Гендельсон развернул коня, мы помчались со всей мочи. Дракон опасен даже не огнем, для этого ему пришлось бы снизиться, а на этот случай у меня молот, но вот дротики наездник может метать с любой высоты.

Наши кони неслись, как птицы. Я пригнулся к луке, и вдруг глаз уловил искорку среди зелени. И тут же еще одну…

— Там зарги! — закричал я. — Поворачивай! За мной, вдоль леса!.. Не приближаться…

Гендельсон послушно повернул, мы сделали широкий полукруг и понеслись вдоль леса, постепенно удаляясь от темной стены деревьев. Среди листвы раздался разочарованный вой, и, ломая кусты, на опушку начали выскакивать коренастые существа… ну, почти люди. Пусть даже люди, раз уж в доспехах, на головах шлемы, а в руках палицы, дубины, мечи, топоры.

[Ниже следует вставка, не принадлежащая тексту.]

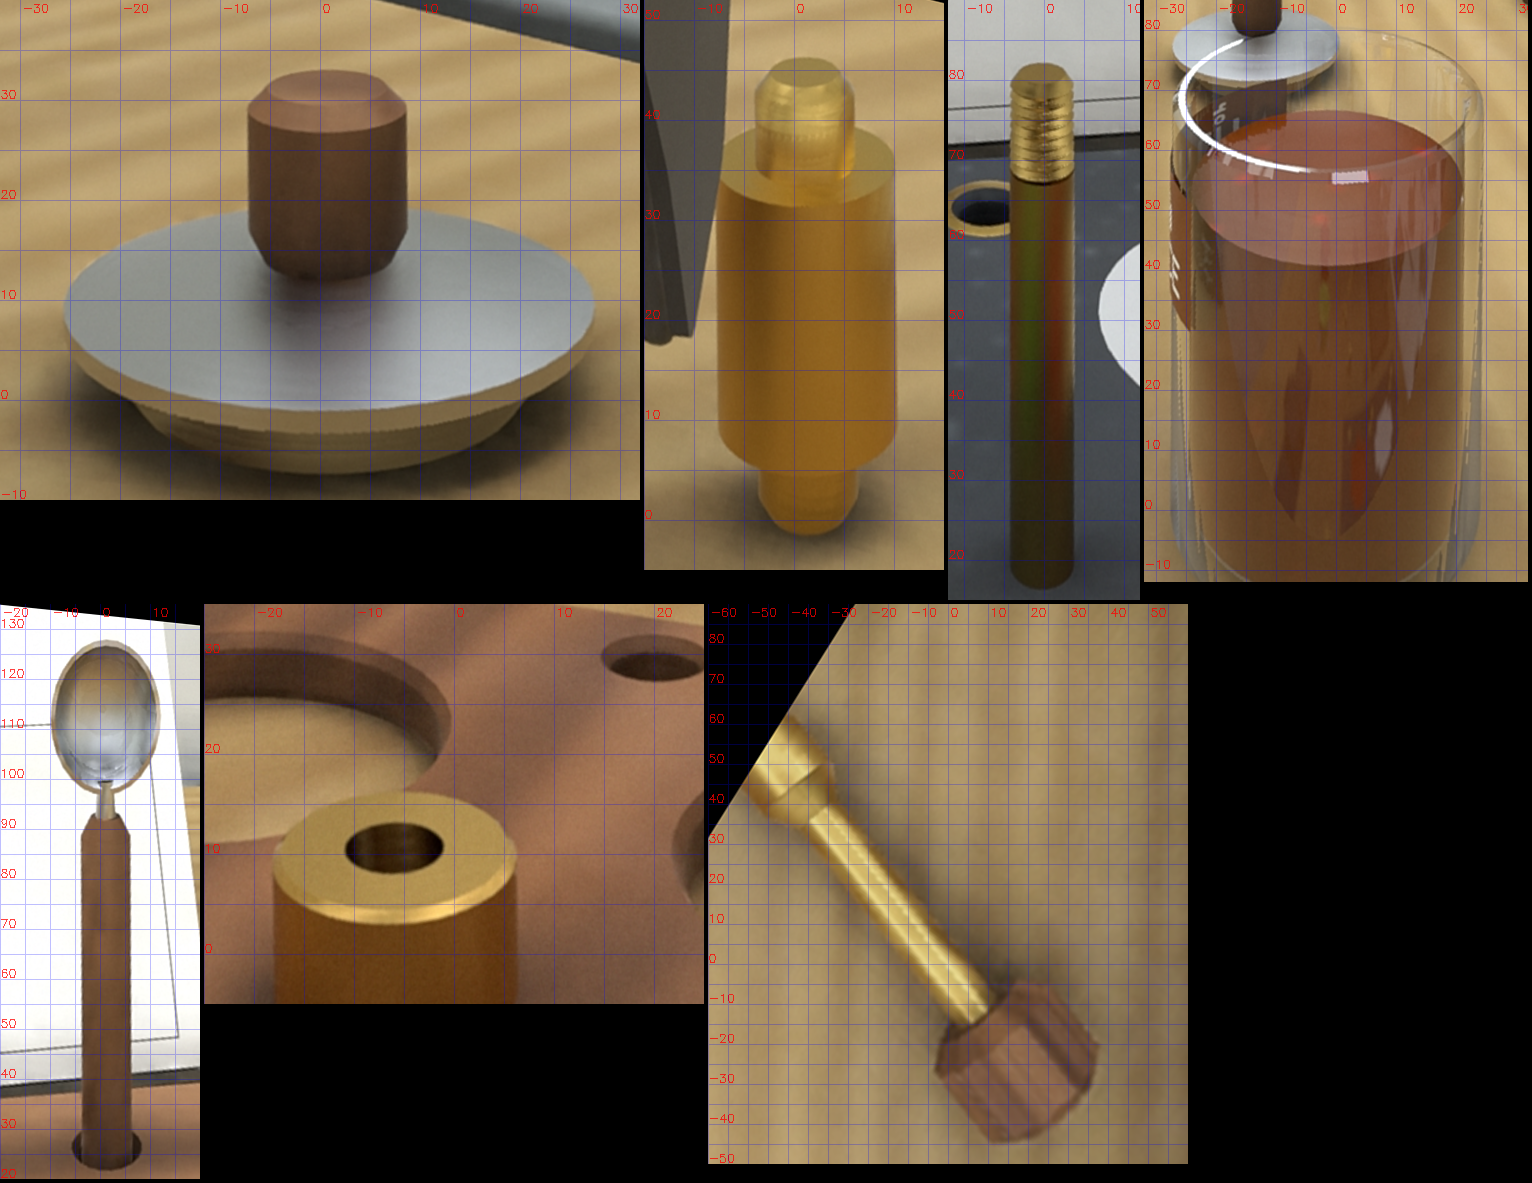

Дракон снова взмыл, обошел по кругу и снова распластал крылья прямо над нашими головами. Наездник даже не стал бросать дротики. Я все понял, когда заметил, как он машет руками. Да и сам дракон с растопыренными крыльями хороший ориентир: видно, где нас искать.

Ощущение было такое, что мы мчимся по бескрайнему полю, а там появляются кучки заргов. Потом я понял, что это те, кому не нашлось места в огромном лесу, эти расположились на полуденный отдых под открытым небом, где не отыскать даже веток для костра.

Я на ходу бросал молот, рубил мечом, мы неслись почти вслепую, пока Гендельсон не увидел вдали развалины громадного строения… или же просто рассыпавшуюся от старости гору. Он указал мне молча, я кивнул и снова метнул молот. Наши кони храпели, мчались во весь опор. Я оглянулся, заводные не отстают на длинном поводе, земля гремит под их копытами, в глазах ужас, будто знают, что зарги коней едят живыми.

Еще одна группа абсолютно одинаковых существ поднялась с земли, мы уже не могли свернуть, врезались, стоптали. Я рубил в обе стороны, слышались лязг, вопли, дикий крик раненого коня. Оба заводных коня остались в лапах заргов, но мы вырвались, руины все ближе. Теперь видно, что это не то развалины древнего замка, не то заброшенная крепость — начали строить и бросили на полдороге…

С камней поднялись пятеро широких массивных заргов. Я метнул молот, с мечом налетел на второго, молот поймал и ухитрился бросить еще раз. Гендельсон героически рубился сразу с двумя, я слышал сильнейший звон железа по железу, меч у него выбили, щит тоже выбили, но я сразил своего противника, бросился сзади и совсем не рыцарским ударом в спину свалил четвертого.

Последний повернулся, вскрикнул и, бросившись моему коню под брюхо, перекатился там ловко, вскочил и понесся с невиданной прытью навстречу той массе, что неслась за нами следом.

Я попробовал направить коня по камням, конь оступался, жалобно ржал. Гендельсон сполз с коня, я надеялся, что его уже зарубили насмерть, но он с усилием подобрал меч, на щит сил не хватило, повернул по мне озабраленную голову.

— Сэр Ричард… коней придется оставить…

Я молча сорвал с коня мешок с моими драгоценными мечами, свистнул, заорал:

— Пошел вон! Да поскорее, зарги идут, тебя сожрут без соли!

Вороной, словно поняв, сорвался с места в галоп. За ним понесся конь Гендельсона, а мы бросились по камням наверх. Глыбы с округлыми краями — словно морские валуны; что можно строить из таких — непонятно. Гендельсон спешил впереди, потом я его обогнал, но почему-то стало неловко, остановился, пропустил его карабкаться дальше, вытащил меч.